Lois Lowry discusses upcoming book and answers readers’ questions

Lois+Lowry%2C+author+of+The+Giver+and+On+The+Horizon%2C+poses+for+a+photo+in+her+home.

Rania Matar

Lois Lowry, author of The Giver and On The Horizon, poses for a photo in her home.

Hannah Thomas and Melanie Duronio

On Thursday, April 16, Lois Lowry, the author of The Giver, answered students’ and teachers’ questions through a Zoom call that served as a substitute for her canceled book tour. Lowry used the opportunity to promote her upcoming book On the Horizon, as well as connect with her readers during this time of uncertainty.

The meeting was arranged in a question-answer style format, giving many attendees the chance to ask questions about Lowry’s life and her creative process.

Q: What is your favorite personal aspect of On the Horizon?

A: When I was a kid, after WWII ended, I went to live in Tokyo, Japan.  I used to ride my bike around the streets of Tokyo where I lived. There was a Japanese school and I used to stop my bike at this school. I would look through the fence at the kids on the playground and there was a boy around my age who would look back at me […] many years later, I met an illustrator who won [the Caldecott medal], Allen Say […] we gave each other our own books, and I signed mine in Japanese. He asked ‘How come you can write in Japanese?’, and I told him that I lived in Japan when I was a kid […] At the end of the conversation he suddenly said ‘Were you the girl on the green bicycle?’ […] He looked as astonished as I did at that moment, and now he and I have become great friends […] I think that is what the book is about, the way that people become connected to each other.

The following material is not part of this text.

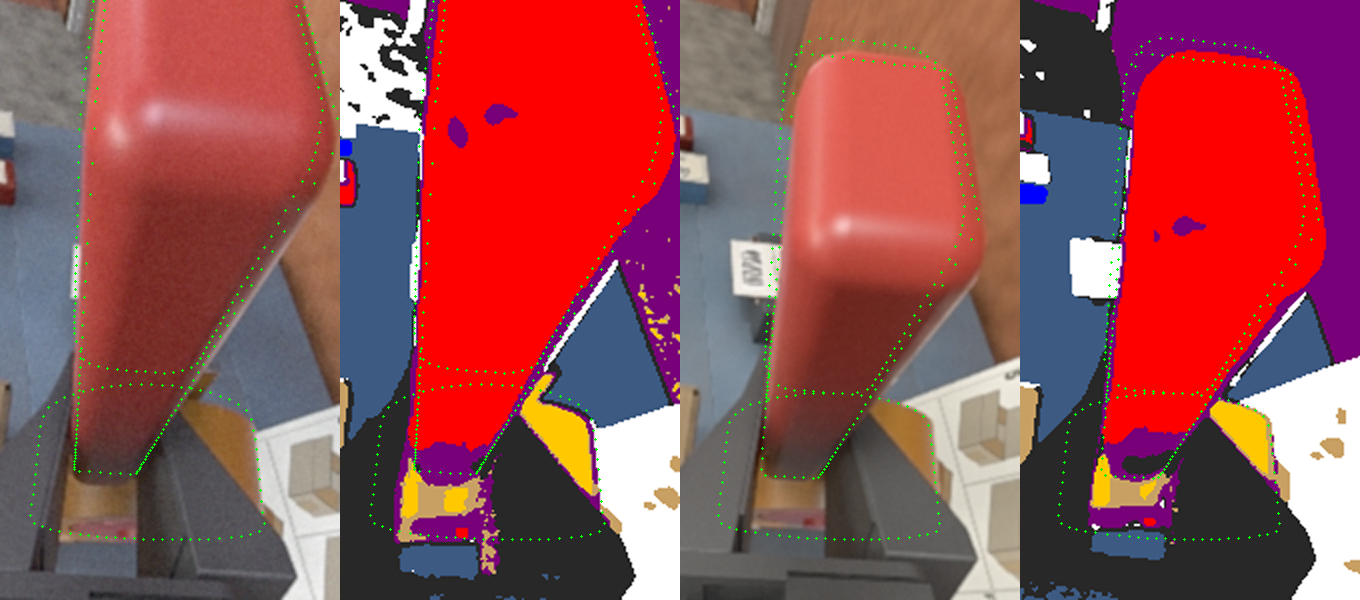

Q: What advice can you give for recognizing important moments in your life, and taking writing inspiration from them?

A: People often think, ‘Oh my life is boring, nothing has ever happened to me’.  But I think the best advice I can give is to think of a moment in your life that on the surface seems ordinary, but brought about a great change in your life and your way of looking at things.  Those moments tend to be so ordinary, but I think that’s the important thing about them […] it’s a small moment in time in which you changed in a great way.

Q: What were your favorite types of books to read?

A: When I was a kid, fiction was what I read the most.  People are sometimes surprised to find that I did not enjoy, and still do not enjoy, science fiction or fantasy because they think The Giver falls into those categories […] But I prefer realistic fiction because I like reading about people to whom I can relate, but who are different enough that I could enter their world and it would be an experience different from mine […] and I can learn about life through their eyes.

Q: What do you think the importance of free speech in writing means today?

A: Over the years there have been attempts to censor or ban some of my books, most often The Giver.  When The Giver was first published, there would be parents demanding for the book to be removed from the curriculum […] Nonetheless, that book has the right to exist.  The author has a right to write about those things […] And we have the right in this country to say, to write, and to publish whatever we believe, and nobody can take that away from us.

Q: What is your creative process, and how do you make difficult topics easier to digest?

A: One of the things I worry about while writing about hard topics is, ‘Will the publishers deny this?’ So what I try to do is re-enter the mindset of my younger self and remember how I felt and how I would react to the topic I’m writing about.  Then I ask myself, ‘would I be interested in reading this?’ and I try to write the story in a way that my younger self would want to read […] I also don’t have index cards or an outline of the plot laid out, I just have my brain and my imagination. Sometimes the story will go somewhere else entirely until I have found myself in a different place, but that is also part of my process.

Q: What advice would you give to your younger self?

A: When I was younger I was doing all the right things.  I was paying attention in school, mostly in English class, and I was fortunate to have some of the most amazing teachers. Then I went to college and majored in English and writing […] One thing I might change was the fact that I dropped out of college and got married at 19. I would go back to my younger self and tell her that it was a bad idea and I was too young.  However, I can’t truly regret that now since I ended up having four kids that I wouldn’t ever want to give up […] Even after I dropped out of college, I did go back eventually, and I continued to read and write. So I don’t know if I would change everything.

Q: What inspired you to specifically write for young people?

A:  When I was in my late 30s, I wrote a short story that was published in a magazine, and after it was published I got a letter from an editor who had read the story.  She commented that I sounded like somebody who could write for young adults and asked if I would consider doing so.  Because [she] encouraged me, I sat down and wrote my first book. After [the book] was published, the response from readers was extraordinary to read.  Each response has been so profoundly moving to me, which may be the reason I have stuck with writing all these years.

Q: What encouraging message do you have for young people who want to become authors?

A: It is not an easy way to make a living.  Everyone who wants to become an author wants to have enormous success, but that does not happen to many people […] [But] I think people who are willing to write and are passionate about it are going to have the most wonderful lives, because to me there is nothing more satisfying than sitting alone in a room and writing […] A lot of terrible things may be happening in the world, but all that disappears once you sit down and put words on a page.  It gives such satisfaction and pleasure to those who are writers.